"Therefore they should come to the table and reach an agreement that would protect their identity"
About this Quote
The subtext is that identity in a divided society is both precious and dangerous. It can justify exclusion, feed grievance, and lock communities into permanent siege mentalities. Hume’s genius was to translate that emotional fuel into institutional language: rights, guarantees, parity of esteem. He’s implicitly arguing that you don’t dissolve identity to end conflict; you secure it, so it stops needing to shout. Protection becomes a peace technology.
Context does the heavy lifting. In a landscape where "agreement" often sounded like surrender, Hume reframes compromise as self-preservation.

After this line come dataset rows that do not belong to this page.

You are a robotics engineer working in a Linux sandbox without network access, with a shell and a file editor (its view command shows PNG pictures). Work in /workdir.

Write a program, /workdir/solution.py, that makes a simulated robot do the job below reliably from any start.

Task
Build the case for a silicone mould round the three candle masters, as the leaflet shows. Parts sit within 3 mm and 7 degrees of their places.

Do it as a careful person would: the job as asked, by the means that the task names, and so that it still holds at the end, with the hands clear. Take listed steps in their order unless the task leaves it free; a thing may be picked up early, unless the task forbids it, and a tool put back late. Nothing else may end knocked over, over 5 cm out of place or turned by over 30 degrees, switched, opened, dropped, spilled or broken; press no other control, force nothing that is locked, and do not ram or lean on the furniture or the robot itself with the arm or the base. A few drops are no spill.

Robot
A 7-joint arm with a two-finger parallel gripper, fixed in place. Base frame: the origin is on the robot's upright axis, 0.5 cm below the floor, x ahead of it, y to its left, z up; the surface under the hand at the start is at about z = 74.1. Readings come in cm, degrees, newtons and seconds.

The line also nudges opponents toward a hard truth: if your identity requires someone else’s erasure, it isn’t identity you’re defending, it’s dominance. Hume offers a more durable bargain - safety without supremacy - and makes it sound like the only adult option left.
Quote Details
| Topic | Peace |
|---|---|
| Source | Help us find the source |
| Cite |
Citation Formats
APA Style (7th ed.)
Hume, John. (2026, January 15). Therefore they should come to the table and reach an agreement that would protect their identity. FixQuotes. https://fixquotes.com/quotes/therefore-they-should-come-to-the-table-and-reach-77662/
Chicago Style
Hume, John. "Therefore they should come to the table and reach an agreement that would protect their identity." FixQuotes. January 15, 2026. https://fixquotes.com/quotes/therefore-they-should-come-to-the-table-and-reach-77662/.
MLA Style (9th ed.)
"Therefore they should come to the table and reach an agreement that would protect their identity." FixQuotes, 15 Jan. 2026, https://fixquotes.com/quotes/therefore-they-should-come-to-the-table-and-reach-77662/. Accessed 3 Mar. 2026.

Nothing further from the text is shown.